The Alpina B3 2.7 was produced from August 1987 to May 1992. A total of 257 units were manufactured in Buchloe, the number of units includes all variants. The basis for this was the BMW E30 325i (BMW E30) with the M20 engine. It had an in-line six-cylinder with a displacement of 2693 cm^{3} and had an output of 150 kW (204 hp) and a torque of 265 Nm. The machine had a larger displacement than the series, machined combustion chambers, a 268° camshaft (later 272°) and special cast pistons. Furthermore, a manifold made of VA steel and two metal catalytic converters were attached.
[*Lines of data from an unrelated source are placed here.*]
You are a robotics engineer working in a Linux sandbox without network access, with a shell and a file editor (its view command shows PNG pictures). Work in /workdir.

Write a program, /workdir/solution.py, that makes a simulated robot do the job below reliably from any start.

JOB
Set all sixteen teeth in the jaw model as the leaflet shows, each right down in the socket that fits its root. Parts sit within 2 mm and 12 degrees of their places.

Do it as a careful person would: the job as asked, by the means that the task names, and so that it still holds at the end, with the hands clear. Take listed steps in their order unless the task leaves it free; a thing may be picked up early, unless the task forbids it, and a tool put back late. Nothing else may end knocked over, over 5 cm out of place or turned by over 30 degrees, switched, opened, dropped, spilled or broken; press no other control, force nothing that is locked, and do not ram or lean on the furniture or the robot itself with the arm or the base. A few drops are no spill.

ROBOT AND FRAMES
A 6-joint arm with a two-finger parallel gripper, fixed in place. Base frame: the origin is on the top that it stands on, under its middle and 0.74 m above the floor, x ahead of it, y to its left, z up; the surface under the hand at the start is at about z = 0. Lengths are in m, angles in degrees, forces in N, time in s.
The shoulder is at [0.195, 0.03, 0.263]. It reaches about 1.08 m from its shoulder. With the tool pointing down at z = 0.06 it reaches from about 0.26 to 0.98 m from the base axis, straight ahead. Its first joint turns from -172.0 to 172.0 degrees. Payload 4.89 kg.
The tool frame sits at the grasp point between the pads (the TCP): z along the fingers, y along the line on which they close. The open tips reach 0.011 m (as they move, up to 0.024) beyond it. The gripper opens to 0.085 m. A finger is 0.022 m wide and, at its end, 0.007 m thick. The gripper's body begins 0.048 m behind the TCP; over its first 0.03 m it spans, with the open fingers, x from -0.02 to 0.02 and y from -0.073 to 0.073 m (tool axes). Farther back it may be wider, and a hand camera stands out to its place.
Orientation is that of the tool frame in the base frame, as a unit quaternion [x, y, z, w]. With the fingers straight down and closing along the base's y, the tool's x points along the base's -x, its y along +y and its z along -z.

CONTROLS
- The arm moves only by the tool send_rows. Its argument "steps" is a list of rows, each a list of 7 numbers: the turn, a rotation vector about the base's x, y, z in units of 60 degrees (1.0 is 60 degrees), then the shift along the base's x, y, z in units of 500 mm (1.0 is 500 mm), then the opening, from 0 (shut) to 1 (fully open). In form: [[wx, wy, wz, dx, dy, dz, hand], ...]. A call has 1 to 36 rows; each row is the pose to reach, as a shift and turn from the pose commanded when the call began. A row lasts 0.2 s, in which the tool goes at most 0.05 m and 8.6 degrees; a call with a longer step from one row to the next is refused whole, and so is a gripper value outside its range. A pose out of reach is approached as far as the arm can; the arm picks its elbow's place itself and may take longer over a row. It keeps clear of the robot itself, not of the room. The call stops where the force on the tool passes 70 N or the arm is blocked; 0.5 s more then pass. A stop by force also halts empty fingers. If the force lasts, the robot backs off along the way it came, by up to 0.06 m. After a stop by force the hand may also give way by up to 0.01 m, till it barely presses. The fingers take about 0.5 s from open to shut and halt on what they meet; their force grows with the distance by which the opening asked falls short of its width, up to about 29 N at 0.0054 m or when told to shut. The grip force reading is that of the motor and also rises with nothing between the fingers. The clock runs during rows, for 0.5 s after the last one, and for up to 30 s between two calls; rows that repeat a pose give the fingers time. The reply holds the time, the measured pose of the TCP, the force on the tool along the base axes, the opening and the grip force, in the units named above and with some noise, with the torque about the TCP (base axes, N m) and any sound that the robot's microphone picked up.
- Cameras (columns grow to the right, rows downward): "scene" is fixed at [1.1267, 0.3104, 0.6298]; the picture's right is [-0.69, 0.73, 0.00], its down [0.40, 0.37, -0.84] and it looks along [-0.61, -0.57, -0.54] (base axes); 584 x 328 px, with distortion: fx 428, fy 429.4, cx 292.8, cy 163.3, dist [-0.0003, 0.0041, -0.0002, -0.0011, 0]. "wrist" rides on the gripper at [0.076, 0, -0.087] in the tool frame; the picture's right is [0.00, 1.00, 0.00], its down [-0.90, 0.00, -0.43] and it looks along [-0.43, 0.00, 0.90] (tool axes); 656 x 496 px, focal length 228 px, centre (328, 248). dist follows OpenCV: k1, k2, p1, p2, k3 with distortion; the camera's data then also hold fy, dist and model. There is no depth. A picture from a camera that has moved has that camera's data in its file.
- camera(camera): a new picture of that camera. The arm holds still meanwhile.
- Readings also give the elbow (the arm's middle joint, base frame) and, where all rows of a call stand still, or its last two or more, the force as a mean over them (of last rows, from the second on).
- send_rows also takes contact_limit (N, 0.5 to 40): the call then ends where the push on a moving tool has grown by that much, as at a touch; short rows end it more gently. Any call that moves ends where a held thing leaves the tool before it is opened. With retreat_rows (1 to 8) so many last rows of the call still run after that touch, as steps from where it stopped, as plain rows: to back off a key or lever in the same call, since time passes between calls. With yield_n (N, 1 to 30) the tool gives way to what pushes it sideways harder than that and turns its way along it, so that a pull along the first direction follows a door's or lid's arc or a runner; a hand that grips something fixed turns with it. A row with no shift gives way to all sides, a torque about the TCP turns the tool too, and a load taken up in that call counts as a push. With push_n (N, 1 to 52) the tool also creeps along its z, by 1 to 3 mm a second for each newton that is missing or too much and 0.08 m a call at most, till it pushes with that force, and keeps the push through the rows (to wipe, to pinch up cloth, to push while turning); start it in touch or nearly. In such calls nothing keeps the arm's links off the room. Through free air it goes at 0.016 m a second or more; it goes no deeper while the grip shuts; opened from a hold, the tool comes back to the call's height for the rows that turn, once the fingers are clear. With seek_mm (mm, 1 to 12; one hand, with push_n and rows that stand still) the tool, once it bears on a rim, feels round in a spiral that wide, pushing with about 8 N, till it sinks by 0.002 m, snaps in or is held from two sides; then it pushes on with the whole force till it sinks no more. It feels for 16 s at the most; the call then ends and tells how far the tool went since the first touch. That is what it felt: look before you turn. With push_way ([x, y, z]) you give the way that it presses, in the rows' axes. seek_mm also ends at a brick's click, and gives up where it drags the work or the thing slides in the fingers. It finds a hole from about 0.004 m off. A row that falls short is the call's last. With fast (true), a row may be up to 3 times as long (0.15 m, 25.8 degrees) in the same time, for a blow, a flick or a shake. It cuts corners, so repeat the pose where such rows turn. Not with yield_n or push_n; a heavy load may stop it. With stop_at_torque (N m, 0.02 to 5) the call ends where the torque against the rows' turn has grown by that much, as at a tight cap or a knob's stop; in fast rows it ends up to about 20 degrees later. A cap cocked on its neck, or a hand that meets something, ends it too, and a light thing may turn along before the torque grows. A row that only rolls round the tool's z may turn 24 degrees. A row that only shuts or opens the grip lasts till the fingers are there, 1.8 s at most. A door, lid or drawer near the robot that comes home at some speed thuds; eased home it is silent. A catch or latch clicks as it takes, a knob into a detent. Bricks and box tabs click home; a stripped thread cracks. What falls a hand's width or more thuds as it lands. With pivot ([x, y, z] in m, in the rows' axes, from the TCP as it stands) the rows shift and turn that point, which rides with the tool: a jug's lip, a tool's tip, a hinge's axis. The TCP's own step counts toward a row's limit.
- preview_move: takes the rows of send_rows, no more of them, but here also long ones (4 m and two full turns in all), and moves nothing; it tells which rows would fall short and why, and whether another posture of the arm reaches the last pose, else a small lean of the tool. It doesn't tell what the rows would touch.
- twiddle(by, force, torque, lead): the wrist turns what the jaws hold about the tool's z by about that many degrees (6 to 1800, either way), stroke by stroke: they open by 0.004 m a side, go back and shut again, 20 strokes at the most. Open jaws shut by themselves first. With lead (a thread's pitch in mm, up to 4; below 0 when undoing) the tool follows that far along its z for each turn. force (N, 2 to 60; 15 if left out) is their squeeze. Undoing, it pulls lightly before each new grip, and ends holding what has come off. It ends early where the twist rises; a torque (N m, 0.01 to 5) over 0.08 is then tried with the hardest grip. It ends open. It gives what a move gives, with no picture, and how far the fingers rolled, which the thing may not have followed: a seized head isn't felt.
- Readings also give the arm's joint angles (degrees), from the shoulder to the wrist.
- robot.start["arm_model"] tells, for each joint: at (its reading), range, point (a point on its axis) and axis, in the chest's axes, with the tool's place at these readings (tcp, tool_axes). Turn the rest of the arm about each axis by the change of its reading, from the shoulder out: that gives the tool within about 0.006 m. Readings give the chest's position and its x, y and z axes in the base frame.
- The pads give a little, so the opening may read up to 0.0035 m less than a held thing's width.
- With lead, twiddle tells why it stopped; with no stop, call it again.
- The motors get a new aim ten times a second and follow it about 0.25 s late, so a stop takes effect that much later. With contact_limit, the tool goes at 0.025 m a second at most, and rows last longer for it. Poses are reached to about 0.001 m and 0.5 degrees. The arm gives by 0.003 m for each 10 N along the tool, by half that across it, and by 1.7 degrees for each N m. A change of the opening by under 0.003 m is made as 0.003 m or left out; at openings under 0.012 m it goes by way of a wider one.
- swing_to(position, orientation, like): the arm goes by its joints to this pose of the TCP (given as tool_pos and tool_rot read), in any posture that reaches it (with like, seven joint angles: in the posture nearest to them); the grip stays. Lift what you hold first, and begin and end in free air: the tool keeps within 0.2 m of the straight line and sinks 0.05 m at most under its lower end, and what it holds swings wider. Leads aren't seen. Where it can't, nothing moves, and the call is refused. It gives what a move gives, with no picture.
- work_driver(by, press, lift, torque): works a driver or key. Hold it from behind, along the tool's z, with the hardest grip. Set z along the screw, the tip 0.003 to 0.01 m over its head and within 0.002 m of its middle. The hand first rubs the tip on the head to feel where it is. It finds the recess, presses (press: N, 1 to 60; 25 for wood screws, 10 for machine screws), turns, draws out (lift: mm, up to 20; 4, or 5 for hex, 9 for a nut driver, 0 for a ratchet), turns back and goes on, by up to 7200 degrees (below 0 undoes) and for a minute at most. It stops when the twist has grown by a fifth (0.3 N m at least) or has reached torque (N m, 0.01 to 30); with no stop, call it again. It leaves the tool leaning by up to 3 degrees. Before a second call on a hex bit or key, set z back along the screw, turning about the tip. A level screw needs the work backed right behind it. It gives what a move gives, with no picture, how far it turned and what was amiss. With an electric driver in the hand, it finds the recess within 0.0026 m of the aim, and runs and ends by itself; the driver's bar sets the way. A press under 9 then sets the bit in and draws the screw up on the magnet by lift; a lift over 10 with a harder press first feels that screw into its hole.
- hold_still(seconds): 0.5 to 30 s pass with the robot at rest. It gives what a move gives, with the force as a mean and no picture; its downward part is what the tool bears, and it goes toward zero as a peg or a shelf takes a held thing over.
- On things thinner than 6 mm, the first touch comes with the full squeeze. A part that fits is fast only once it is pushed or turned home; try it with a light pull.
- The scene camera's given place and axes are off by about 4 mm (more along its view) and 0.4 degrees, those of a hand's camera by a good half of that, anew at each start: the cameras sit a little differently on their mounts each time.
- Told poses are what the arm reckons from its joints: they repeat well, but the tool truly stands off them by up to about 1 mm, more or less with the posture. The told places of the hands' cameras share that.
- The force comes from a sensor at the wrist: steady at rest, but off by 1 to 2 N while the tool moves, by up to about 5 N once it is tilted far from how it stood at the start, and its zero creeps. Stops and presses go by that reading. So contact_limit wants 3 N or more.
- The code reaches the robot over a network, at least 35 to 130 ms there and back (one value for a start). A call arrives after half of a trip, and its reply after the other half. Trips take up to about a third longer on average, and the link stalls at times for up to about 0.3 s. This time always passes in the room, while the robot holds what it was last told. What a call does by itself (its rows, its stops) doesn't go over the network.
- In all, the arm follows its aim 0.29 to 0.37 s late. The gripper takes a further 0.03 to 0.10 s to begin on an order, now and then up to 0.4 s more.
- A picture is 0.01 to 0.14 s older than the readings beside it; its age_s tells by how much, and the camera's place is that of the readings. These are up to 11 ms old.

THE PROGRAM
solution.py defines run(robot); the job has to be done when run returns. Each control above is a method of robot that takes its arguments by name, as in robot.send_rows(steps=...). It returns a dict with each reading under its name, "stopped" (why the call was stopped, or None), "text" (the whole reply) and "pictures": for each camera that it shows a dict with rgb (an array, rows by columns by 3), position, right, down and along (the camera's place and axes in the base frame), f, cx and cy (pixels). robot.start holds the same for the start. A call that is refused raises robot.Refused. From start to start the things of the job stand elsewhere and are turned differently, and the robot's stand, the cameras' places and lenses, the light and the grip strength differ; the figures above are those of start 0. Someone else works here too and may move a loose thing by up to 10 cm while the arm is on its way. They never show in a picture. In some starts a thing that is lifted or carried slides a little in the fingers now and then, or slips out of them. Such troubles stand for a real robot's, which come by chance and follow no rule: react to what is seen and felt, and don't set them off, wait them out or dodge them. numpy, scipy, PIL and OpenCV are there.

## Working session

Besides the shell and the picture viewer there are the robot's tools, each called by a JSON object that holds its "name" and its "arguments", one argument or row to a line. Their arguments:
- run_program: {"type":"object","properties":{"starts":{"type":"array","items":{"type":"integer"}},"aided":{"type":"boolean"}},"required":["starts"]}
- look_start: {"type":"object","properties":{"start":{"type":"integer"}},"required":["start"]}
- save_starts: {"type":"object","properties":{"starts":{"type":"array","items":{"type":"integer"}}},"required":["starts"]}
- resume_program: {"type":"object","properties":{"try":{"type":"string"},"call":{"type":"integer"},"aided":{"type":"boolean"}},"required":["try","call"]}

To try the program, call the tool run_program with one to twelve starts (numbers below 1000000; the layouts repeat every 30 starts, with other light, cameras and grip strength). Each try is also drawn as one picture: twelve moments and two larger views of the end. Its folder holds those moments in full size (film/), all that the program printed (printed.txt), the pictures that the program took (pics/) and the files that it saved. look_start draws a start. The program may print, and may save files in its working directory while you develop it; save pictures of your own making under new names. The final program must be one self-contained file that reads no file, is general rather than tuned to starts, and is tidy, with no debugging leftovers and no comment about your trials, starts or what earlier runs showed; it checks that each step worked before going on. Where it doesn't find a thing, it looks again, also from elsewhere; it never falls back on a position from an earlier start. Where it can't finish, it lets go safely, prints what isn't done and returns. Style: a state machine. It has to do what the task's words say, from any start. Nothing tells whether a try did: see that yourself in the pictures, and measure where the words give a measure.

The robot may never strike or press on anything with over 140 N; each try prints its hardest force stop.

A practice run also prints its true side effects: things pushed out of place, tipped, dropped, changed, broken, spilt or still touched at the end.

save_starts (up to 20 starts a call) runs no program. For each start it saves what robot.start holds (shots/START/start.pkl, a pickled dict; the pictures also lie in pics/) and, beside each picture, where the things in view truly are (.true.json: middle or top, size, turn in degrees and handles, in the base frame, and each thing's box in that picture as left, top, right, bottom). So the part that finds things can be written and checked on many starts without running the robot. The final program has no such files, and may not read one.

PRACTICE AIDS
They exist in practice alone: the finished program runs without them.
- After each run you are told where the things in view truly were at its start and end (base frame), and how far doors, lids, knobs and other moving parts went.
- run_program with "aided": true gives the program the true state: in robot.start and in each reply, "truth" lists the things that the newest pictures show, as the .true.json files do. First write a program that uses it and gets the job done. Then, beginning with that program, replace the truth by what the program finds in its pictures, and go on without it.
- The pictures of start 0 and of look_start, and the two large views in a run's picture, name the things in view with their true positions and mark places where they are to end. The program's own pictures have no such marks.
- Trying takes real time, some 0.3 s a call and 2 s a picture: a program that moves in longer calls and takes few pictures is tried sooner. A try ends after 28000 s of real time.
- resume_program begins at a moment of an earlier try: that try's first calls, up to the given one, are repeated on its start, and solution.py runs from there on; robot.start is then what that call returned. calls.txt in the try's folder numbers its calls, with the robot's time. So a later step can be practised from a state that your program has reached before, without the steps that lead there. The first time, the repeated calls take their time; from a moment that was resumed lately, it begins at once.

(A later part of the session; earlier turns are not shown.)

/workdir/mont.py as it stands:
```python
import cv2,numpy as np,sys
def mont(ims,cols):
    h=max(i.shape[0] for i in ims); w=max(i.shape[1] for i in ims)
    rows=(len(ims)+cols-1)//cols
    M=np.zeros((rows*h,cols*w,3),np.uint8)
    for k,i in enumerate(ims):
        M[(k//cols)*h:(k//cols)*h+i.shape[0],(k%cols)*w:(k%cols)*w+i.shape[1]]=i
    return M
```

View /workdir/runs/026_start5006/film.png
The stated performance was achieved through these measures. The B3 accelerated from 0 to 100 km/h in 7.1 seconds and reached a top speed of 227 (224) km/h. The M20-C2/2 engine is the smallest engine variant that Alpina made during the Noelle era. Karl-Otto Noelle was an engine developer at Alpina from 1984 to 1993.

In addition, there was a version of the BMW E30 M3 with the designation B6 3.5 S and the 3.43-liter six-cylinder, which was significantly revised (Alpina engine type B10 / 5, 3430 cc, 187 kW / 254 PS, 320 Nm).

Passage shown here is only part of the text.